Her house is clean, big and tidy. The size of her house is in contrast with most other D.I.Y. houses on the terrain. "I'm not that creative myself. I don't work in a theater. I'm not a photographer. If I have to label myself I would say idealist. Not activist. I do have discussions with peoples. To explain my ideals and hoping that they're listening to them. A world where we're living together with nature would be awesome. This sounds a bit over the top hippie of course. We have to realize ourselves that the environment is not separate from us, we're part of it. I couldn't live again in the mayhem of the city." She tells us more about the ADM. She describes it as a place where there's room for inventions and creativity. There are however also limitations. "In fact we're here only temporarily. Because we're here already for so long we're hoping we can stay forever. Unfortunately we don't own the terrain. We tried to buy it, but the asking price is ridiculous. We're living on someone else their terrain in an industrial area. When we build something it's often rickety, because maybe it only has to last for a short while. This idea is constantly playing in our heads. During every build you're asking yourself: Is this really necessary? Especially now, since there are again a lot of court cases. She thinks long and hard and tries to find the correct Dutch words before she explains the summoning. "Let me start at the beginning. Just after the completion of the Amsterdam Drydock Company in 1965, it went bad. In 1970 The Municipality tried to help the company to stay afloat and sold the land for a symbolic amount of money. In the buying contract there were two important conditions. One; only shipbuilding was allowed. And two; The Municipality has first right to buy. Those two conditions are the reason we're still here. If they don't comply with this, the owners can't go to court to have us evicted. To finish my story: Despite the help of The Municipality the dry dock company went bankrupt, merged with the NDSM and left for the north of Amsterdam. Very skillful the land was moved on, with the help of private companies and sold to real estate speculator Bertus Lüske. To this day we don't know why The Municipality didn't buy the land back then. We're assuming that they just didn't know it was for sale then. Dodgy business. Bertus Lüske was liquidated in 2003 and since then his heirs own the terrain. In those years we have lived here quietly, till February 2015.

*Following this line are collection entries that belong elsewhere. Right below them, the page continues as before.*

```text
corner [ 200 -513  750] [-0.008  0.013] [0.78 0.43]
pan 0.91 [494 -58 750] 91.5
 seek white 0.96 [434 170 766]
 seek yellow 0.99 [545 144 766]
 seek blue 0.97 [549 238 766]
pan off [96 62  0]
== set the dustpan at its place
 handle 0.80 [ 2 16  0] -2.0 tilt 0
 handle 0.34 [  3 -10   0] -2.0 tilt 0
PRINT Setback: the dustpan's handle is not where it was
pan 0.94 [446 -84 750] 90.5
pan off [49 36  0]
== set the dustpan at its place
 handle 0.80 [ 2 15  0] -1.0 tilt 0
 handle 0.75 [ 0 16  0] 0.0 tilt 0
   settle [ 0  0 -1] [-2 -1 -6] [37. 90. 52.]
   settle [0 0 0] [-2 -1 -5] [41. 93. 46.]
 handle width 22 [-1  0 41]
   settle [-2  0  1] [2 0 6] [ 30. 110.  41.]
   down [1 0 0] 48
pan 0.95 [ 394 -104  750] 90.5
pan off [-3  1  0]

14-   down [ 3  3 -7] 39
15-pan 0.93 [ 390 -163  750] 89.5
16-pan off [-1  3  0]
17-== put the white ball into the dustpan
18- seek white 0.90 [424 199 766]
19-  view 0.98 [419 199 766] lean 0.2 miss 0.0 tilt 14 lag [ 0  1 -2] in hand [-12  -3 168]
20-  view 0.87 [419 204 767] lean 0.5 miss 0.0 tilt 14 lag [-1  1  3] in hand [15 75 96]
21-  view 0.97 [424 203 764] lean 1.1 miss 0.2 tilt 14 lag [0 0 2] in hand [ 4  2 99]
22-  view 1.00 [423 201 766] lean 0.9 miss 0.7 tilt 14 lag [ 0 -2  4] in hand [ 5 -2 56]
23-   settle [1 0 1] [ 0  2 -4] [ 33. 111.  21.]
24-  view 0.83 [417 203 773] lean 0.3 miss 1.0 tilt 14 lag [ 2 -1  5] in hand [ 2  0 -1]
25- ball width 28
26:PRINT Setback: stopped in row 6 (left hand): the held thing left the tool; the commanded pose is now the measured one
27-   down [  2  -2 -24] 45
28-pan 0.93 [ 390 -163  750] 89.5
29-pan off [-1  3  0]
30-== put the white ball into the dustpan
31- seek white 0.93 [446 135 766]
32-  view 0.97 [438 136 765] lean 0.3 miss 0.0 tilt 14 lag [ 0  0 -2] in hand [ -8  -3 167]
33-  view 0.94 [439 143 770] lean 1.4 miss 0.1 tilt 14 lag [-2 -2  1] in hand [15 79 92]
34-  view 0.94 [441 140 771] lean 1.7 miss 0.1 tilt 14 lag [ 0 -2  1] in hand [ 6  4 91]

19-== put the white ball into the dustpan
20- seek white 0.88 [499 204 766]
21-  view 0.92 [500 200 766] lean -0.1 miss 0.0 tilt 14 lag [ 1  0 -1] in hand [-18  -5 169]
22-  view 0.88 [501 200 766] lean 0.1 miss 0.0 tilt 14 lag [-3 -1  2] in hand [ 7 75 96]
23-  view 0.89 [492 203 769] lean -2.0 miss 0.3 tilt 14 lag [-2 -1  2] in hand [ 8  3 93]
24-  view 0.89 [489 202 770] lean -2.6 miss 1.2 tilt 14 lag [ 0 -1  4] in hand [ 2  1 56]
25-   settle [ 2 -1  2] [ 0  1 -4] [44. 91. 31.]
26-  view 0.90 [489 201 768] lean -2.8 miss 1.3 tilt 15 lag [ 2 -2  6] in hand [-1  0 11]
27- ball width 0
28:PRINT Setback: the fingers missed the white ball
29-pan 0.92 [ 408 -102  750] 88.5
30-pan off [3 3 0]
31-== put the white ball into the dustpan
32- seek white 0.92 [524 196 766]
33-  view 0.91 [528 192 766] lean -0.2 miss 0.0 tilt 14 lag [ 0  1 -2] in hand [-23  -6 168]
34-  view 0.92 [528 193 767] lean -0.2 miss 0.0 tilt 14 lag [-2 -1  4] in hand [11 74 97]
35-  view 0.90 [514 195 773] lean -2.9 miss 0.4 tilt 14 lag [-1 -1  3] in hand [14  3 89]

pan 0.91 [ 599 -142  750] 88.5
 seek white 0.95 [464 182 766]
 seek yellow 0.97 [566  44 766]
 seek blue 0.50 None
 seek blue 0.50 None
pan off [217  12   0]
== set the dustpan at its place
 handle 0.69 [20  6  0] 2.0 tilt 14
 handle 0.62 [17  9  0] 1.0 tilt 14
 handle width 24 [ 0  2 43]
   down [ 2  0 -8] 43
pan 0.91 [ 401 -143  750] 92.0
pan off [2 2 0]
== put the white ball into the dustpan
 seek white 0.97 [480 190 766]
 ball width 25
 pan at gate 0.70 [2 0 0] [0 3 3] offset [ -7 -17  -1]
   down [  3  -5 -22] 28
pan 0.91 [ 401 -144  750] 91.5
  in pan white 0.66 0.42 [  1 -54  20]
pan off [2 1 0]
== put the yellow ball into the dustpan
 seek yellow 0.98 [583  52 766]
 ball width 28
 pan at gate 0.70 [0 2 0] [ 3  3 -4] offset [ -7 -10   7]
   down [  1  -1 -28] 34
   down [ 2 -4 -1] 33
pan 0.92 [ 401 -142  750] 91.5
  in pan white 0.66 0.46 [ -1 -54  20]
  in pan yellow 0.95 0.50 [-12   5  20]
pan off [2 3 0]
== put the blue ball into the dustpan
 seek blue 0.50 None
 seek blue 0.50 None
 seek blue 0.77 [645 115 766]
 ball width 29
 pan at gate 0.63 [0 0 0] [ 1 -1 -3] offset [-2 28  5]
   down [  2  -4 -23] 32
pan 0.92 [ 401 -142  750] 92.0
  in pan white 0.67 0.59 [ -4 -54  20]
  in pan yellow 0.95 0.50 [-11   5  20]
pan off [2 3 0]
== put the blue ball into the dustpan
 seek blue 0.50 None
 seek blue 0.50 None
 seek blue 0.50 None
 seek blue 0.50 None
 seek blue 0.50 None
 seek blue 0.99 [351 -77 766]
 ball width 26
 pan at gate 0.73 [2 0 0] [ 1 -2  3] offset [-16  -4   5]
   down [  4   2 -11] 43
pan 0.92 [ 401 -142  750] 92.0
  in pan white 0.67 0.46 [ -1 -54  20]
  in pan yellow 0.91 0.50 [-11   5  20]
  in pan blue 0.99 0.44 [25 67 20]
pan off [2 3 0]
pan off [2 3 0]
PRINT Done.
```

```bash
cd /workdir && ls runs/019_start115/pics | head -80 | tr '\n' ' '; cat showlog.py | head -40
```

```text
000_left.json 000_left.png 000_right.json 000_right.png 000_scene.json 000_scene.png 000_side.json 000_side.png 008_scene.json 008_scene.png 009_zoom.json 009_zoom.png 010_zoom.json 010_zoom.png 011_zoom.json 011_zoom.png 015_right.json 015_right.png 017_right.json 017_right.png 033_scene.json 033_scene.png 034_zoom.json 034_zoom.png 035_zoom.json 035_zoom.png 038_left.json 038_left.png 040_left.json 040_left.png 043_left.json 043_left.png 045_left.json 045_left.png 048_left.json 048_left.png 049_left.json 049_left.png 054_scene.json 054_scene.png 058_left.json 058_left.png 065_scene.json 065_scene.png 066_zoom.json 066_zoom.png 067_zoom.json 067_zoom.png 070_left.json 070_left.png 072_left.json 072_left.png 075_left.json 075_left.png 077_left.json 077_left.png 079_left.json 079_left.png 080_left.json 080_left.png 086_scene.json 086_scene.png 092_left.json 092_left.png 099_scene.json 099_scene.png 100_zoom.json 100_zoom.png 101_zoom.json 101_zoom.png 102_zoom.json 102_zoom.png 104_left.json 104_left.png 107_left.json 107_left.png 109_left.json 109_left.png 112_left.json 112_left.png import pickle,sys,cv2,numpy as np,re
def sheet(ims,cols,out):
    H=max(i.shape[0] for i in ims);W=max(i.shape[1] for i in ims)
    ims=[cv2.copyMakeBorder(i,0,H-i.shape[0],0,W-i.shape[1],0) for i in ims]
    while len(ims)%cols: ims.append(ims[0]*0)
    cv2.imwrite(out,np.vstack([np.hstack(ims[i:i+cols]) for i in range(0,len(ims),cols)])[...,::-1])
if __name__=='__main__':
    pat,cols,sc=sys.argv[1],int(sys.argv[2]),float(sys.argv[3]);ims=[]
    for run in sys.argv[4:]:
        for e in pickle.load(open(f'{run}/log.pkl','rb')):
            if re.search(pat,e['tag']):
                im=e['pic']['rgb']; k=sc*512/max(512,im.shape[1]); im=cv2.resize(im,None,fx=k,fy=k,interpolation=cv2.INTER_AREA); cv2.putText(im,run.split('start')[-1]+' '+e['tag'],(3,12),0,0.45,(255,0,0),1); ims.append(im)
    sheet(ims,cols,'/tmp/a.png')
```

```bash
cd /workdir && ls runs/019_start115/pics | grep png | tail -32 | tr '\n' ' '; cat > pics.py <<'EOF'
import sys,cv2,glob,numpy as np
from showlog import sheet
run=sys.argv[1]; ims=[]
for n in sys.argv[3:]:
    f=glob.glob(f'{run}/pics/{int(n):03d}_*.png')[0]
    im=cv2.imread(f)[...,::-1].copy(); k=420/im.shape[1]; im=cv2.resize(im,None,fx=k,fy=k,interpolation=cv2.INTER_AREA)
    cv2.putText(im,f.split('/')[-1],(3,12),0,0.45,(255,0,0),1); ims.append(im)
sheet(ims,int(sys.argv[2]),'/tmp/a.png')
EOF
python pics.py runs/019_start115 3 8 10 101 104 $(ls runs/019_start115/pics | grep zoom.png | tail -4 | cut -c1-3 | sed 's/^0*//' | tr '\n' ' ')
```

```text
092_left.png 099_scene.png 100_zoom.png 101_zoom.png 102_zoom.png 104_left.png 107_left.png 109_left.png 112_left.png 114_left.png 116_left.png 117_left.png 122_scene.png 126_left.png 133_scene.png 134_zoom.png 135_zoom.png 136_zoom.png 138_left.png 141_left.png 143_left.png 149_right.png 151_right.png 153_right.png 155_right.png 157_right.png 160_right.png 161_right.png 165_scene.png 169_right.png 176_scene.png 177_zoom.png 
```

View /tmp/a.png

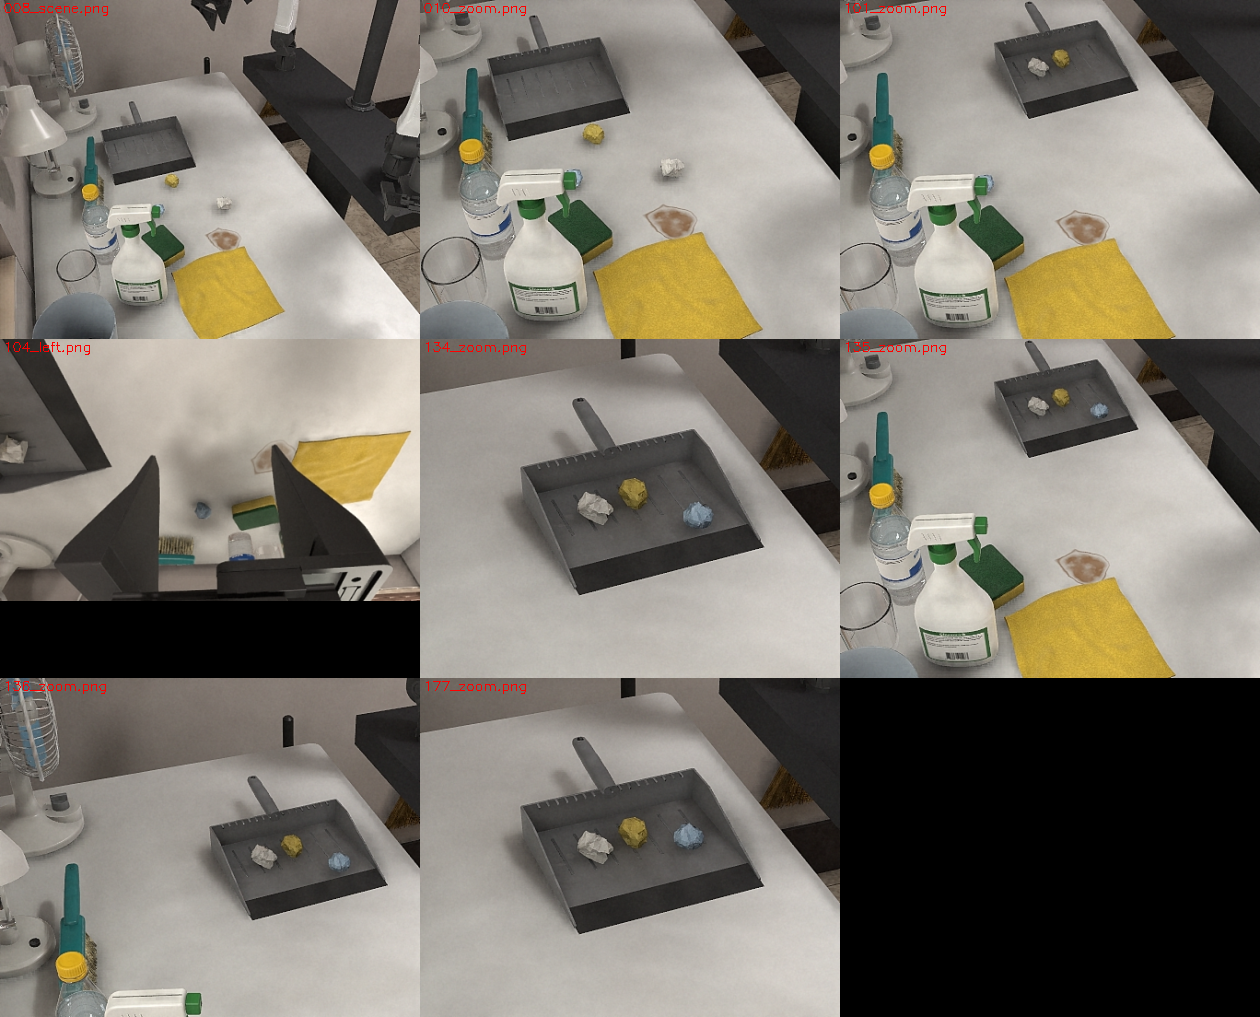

We received a threat of the lawyer of the son-in-law of Lüske. The company has cleaned up it's act and all the money is legal again. Now he says that he has plans that comply and we have to leave. Bep sighs. "We don't believe him really. He has tried before to make us leave. The conditions, which are included in the contract were never right. I do get it in a way. Of course it's more lucrative to start here something than just a bunch of hippies living here. The thing is; he's just a real estate broker and not a developer. So what are those plans really worth then?" The residents of the ADM have managed to hide themselves behind those two conditions in the contract. When the Lüske's don't want to start a shipyard and they refuse to sell it to The Municipality, the ADM-ers can't be legally evicted. Now that the owners have started a new search for a way to get it legally right, eviction looms above the heads of the ADM-ers. "Of course there are worries. I have a little one. Some days I'm worried about the house. What will happen to it when we have to leave? Can we put it somewhere else? We want to go to Australia to visit my family, but is this possible? And then there are days that I think to myself: The story of the Lüske's doesn't make sense. It's a shady party with no good intentions for the area. I told you before that I'm an idealist, and I hope that this terrain won't become an industrial desert. If this is real I don't know. Economical thinking is still favored over nature- or social thinking. It has to be bigger and more, globalization. We did start a petition which has been signed by almost twelf thousand peoples.

(photo description: This mobile bakery bakes fresh bread for the peoples)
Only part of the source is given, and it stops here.